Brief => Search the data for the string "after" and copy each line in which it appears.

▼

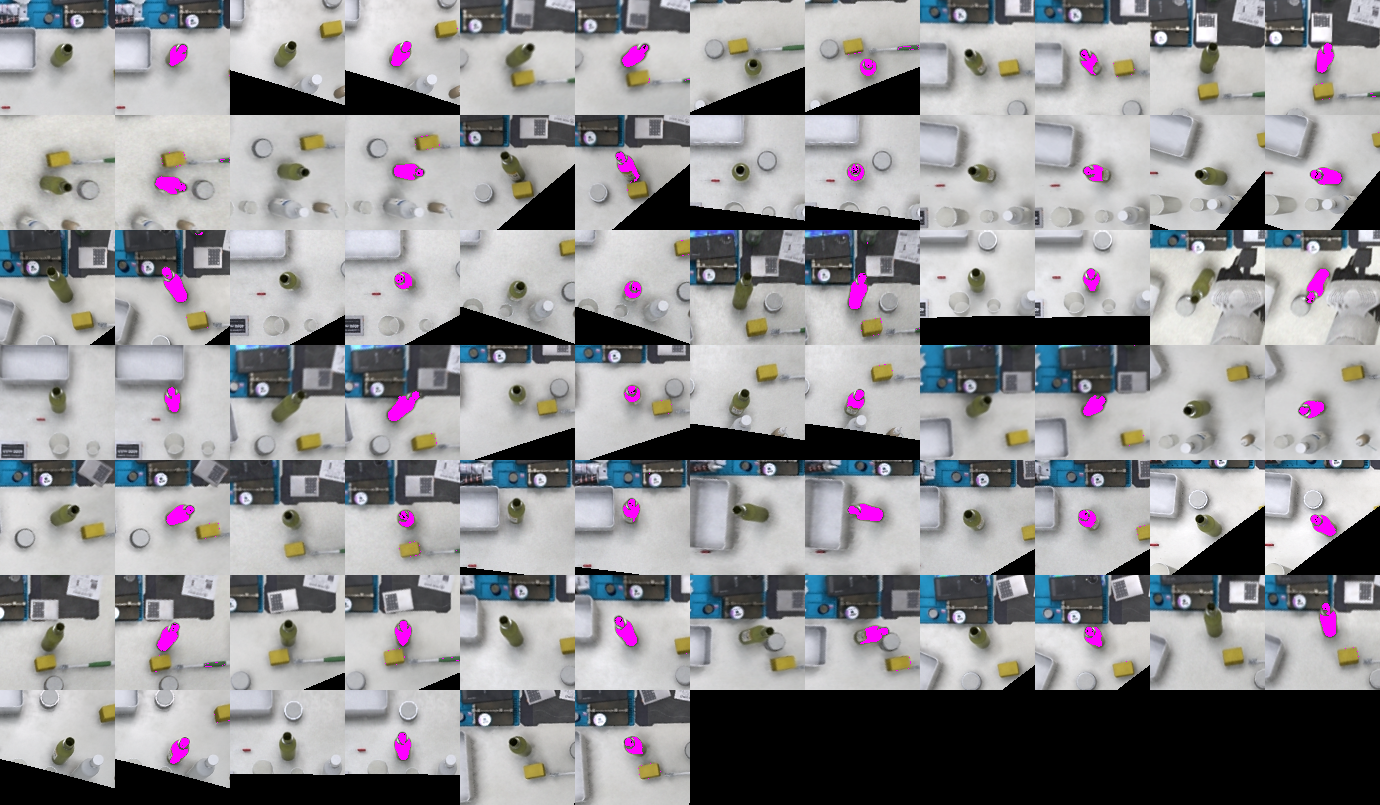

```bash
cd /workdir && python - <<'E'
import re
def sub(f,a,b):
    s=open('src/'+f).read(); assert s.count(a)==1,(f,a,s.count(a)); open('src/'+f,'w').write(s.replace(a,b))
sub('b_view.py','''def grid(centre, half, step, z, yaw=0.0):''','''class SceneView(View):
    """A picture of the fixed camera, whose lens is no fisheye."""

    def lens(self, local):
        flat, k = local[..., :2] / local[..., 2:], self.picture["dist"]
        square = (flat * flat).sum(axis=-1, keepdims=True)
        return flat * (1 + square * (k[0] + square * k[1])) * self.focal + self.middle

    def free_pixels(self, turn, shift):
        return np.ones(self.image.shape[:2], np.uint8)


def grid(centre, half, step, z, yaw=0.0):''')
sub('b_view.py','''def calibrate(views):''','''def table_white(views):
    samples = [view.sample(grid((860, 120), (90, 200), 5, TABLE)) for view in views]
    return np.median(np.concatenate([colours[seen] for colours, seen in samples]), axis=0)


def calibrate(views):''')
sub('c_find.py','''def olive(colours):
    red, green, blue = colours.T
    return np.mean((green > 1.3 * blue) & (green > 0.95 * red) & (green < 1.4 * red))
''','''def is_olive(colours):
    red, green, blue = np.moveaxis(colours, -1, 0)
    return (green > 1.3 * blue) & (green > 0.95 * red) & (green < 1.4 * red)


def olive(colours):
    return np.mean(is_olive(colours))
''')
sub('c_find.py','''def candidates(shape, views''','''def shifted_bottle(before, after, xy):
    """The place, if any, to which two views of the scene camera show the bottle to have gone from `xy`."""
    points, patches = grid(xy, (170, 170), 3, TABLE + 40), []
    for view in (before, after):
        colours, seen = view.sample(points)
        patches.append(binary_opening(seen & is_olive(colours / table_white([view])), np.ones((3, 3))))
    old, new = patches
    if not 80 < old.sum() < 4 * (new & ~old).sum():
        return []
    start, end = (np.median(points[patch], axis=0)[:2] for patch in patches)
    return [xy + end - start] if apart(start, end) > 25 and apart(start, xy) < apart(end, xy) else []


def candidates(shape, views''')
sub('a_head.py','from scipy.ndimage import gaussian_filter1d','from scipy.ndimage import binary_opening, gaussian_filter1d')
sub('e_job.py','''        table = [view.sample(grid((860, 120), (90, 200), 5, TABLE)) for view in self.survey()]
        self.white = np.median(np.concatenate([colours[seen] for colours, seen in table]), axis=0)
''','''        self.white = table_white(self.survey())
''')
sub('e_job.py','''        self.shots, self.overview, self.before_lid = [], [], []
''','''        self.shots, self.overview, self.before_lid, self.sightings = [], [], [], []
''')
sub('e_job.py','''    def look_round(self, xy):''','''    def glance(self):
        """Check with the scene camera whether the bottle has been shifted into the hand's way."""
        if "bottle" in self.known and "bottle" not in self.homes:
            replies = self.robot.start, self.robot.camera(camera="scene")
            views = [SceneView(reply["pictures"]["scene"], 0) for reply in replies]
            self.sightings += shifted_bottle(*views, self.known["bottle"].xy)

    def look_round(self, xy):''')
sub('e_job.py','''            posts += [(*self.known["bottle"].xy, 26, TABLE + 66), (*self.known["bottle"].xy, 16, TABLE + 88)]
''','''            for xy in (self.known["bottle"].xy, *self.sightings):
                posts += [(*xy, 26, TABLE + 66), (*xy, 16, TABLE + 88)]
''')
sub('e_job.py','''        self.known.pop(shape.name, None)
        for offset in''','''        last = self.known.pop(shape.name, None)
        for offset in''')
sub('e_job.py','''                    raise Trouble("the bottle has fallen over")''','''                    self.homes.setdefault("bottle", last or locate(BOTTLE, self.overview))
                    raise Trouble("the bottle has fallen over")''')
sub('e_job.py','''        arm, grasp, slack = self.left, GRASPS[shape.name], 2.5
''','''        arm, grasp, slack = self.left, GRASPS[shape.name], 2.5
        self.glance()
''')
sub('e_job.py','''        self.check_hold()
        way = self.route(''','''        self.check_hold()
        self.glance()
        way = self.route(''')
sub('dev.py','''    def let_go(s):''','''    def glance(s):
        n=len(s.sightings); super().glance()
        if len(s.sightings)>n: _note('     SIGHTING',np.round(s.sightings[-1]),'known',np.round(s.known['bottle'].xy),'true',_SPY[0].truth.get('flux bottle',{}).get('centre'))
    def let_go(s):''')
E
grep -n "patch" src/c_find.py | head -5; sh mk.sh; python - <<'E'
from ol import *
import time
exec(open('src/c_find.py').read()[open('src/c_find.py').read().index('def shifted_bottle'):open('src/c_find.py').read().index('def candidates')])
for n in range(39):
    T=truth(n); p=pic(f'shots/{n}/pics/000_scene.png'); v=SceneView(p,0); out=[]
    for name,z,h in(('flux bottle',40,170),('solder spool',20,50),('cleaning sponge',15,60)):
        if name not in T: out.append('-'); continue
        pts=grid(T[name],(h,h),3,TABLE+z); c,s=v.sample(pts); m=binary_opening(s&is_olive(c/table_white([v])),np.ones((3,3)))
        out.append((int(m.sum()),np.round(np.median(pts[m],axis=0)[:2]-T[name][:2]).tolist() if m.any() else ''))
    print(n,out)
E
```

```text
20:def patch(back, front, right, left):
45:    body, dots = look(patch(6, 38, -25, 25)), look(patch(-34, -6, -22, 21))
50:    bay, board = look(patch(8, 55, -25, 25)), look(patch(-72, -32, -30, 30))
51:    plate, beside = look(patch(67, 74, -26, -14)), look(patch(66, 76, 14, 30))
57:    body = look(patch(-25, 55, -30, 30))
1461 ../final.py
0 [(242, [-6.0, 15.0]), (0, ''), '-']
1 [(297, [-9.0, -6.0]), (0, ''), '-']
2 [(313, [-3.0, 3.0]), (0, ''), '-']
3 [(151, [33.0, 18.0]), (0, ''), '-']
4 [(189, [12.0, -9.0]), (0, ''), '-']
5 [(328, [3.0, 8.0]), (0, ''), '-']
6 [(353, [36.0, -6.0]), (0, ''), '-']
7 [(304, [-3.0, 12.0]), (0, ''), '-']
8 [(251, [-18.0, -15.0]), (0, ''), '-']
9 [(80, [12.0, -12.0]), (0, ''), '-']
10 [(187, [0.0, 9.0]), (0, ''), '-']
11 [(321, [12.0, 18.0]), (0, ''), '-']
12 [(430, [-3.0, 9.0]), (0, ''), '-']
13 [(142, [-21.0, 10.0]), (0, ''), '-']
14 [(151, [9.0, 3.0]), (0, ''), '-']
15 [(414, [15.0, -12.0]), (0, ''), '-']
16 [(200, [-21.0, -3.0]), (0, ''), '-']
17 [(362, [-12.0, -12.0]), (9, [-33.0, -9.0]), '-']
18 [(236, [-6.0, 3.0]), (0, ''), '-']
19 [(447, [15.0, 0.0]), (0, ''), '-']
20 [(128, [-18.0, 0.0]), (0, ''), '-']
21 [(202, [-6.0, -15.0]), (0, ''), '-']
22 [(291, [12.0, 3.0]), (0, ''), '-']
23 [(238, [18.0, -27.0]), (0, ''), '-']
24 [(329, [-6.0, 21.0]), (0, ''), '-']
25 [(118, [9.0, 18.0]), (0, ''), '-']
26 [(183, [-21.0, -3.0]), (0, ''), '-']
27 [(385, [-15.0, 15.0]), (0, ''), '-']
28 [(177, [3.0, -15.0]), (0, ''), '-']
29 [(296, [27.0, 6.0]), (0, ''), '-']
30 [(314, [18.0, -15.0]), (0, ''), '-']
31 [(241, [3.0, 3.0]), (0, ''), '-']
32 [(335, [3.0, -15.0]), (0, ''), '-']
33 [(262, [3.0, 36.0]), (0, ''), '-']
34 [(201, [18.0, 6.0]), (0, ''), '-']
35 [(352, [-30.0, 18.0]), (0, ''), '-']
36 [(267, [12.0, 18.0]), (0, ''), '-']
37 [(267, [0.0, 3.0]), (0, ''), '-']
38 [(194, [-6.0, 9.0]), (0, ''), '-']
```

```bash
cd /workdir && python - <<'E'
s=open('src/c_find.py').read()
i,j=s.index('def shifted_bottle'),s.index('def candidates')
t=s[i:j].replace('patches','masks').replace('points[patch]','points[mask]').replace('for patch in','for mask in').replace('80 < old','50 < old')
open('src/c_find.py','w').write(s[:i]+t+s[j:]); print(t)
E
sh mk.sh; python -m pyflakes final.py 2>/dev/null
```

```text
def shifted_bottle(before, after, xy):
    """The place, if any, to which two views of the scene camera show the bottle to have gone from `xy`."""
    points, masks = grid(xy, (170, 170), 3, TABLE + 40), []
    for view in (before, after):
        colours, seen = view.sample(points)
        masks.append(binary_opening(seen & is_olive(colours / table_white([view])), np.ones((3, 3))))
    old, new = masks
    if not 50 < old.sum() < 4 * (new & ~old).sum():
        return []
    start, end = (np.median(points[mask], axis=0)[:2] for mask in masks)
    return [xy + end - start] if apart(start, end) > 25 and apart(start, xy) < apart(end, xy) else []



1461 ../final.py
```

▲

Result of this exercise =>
sub('c_find.py','''def candidates(shape, views''','''def shifted_bottle(before, after, xy):
    for view in (before, after):
def shifted_bottle(before, after, xy):
    for view in (before, after):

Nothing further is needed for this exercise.